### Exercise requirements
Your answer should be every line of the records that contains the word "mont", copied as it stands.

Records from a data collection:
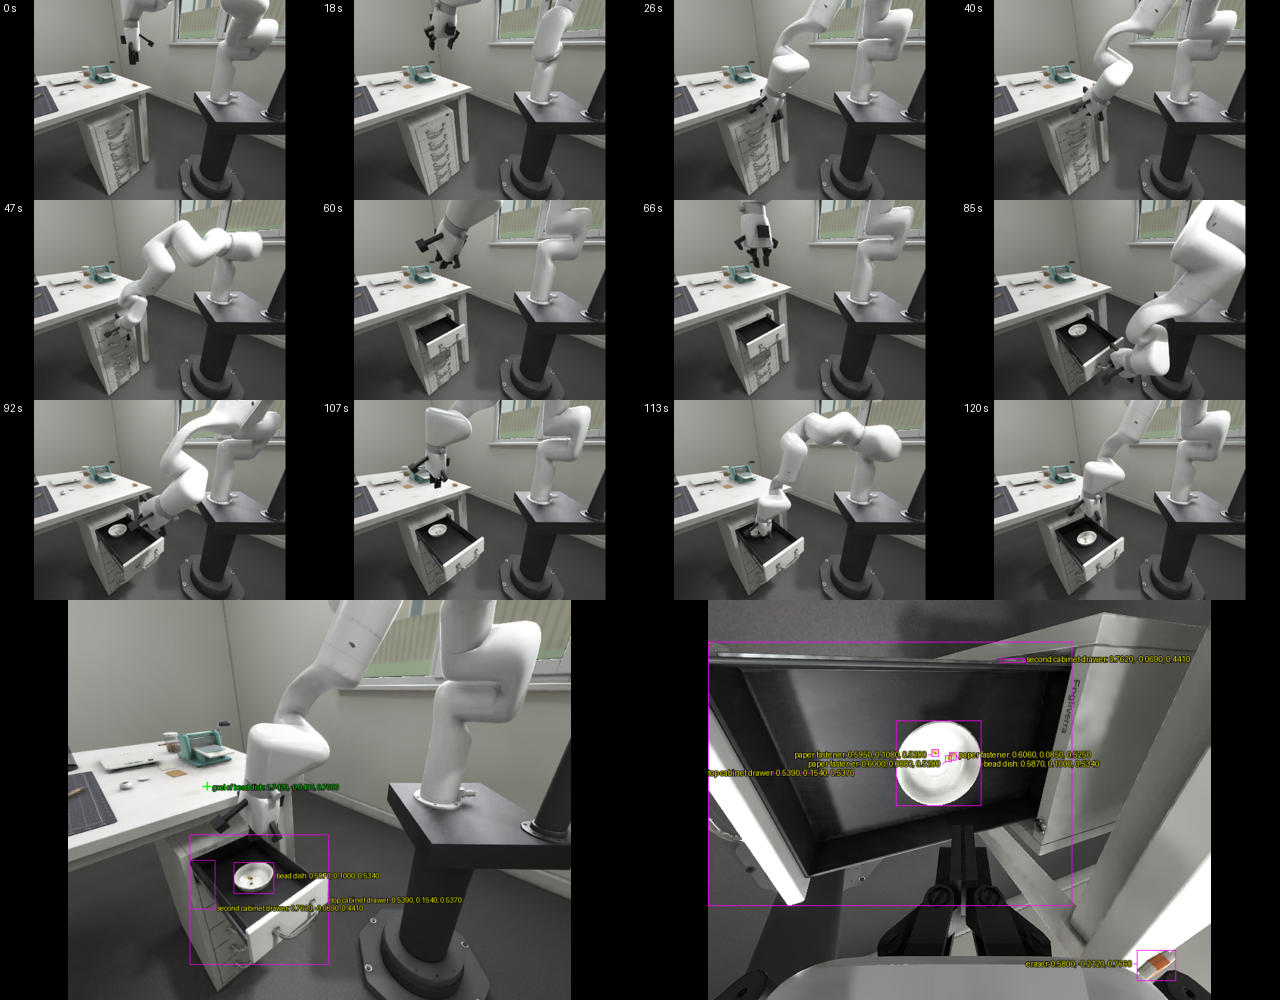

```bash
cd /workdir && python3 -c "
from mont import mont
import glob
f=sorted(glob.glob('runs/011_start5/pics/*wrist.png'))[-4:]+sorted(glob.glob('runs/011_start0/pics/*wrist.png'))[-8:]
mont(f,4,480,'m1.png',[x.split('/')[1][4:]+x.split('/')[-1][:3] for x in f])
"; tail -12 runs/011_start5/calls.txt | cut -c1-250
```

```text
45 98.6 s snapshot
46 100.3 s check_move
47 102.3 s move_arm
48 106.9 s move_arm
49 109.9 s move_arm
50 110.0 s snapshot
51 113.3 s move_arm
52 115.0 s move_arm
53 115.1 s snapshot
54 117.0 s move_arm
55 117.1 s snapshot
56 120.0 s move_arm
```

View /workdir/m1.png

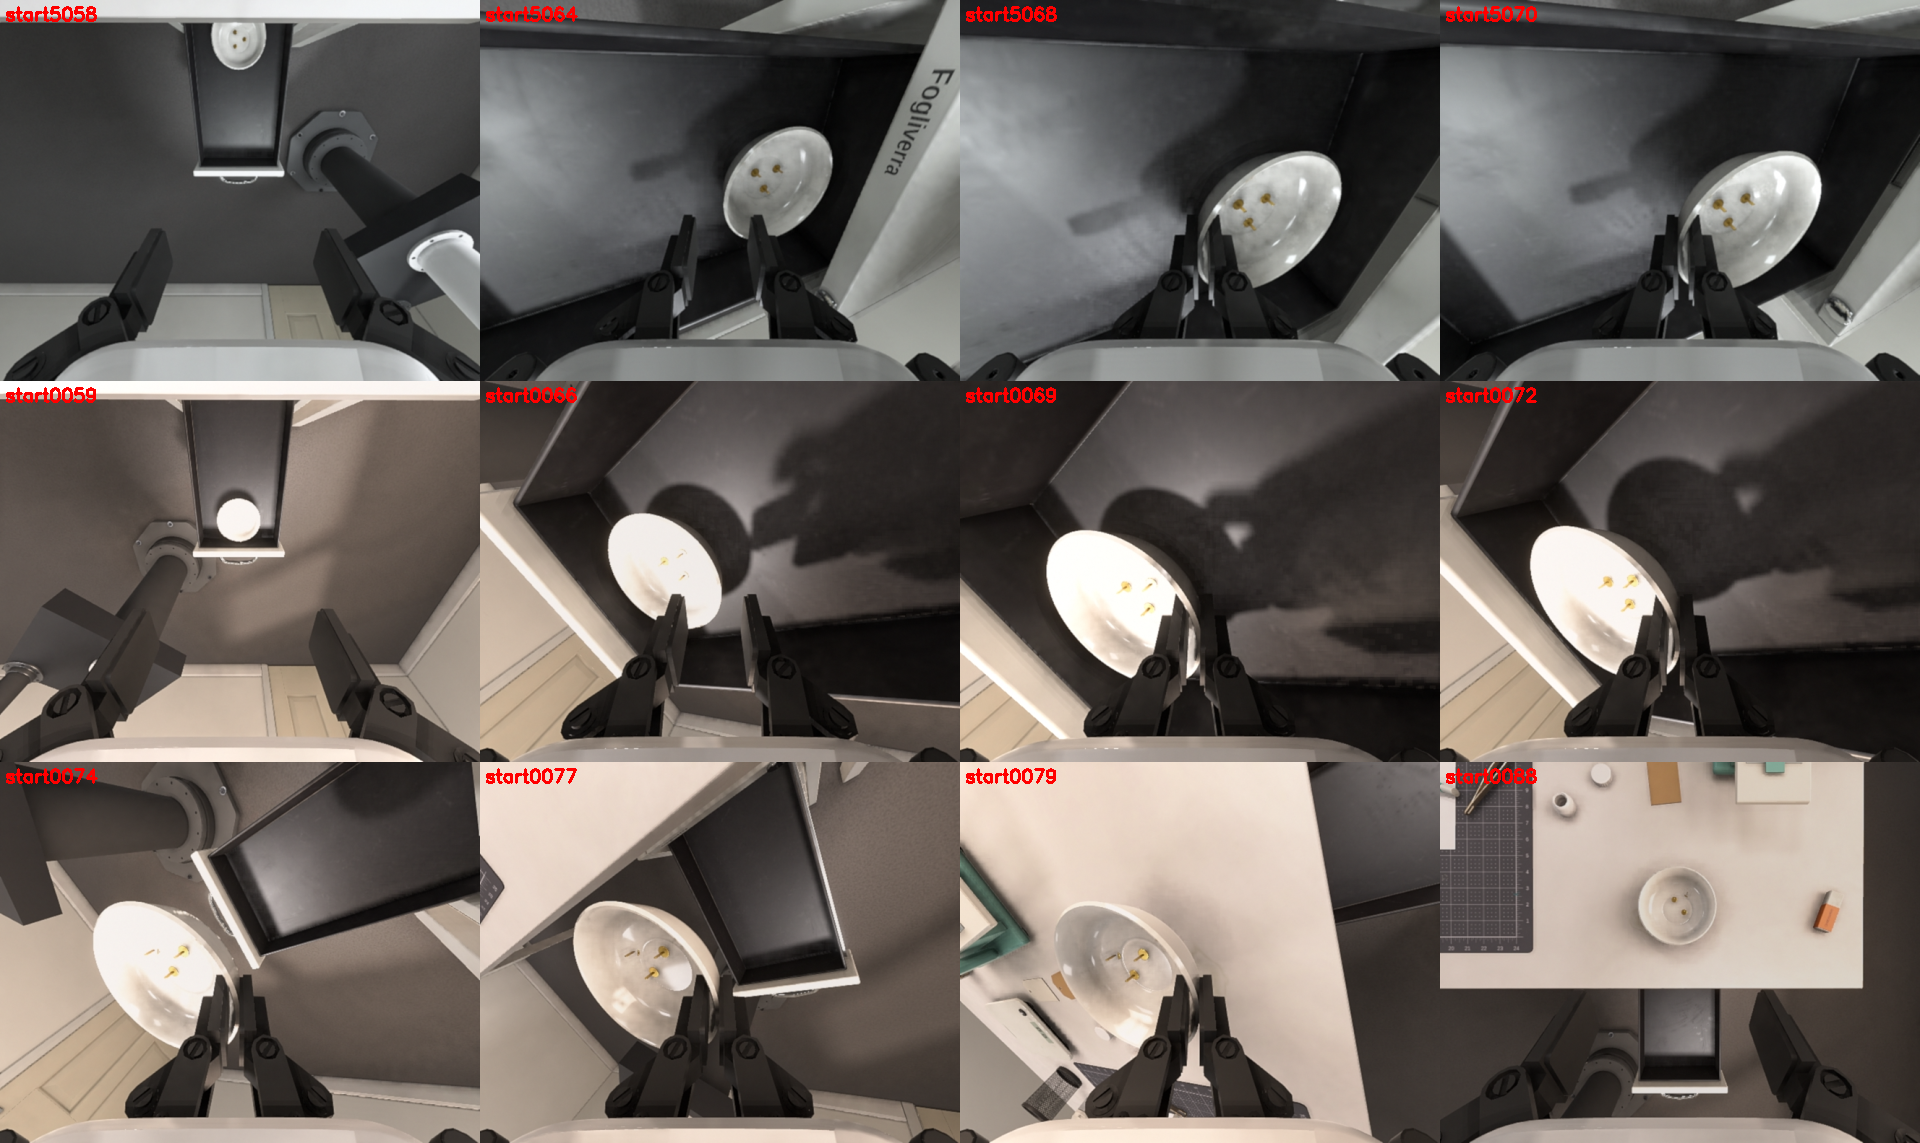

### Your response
from mont import mont
mont(f,4,480,'m1.png',[x.split('/')[1][4:]+x.split('/')[-1][:3] for x in f])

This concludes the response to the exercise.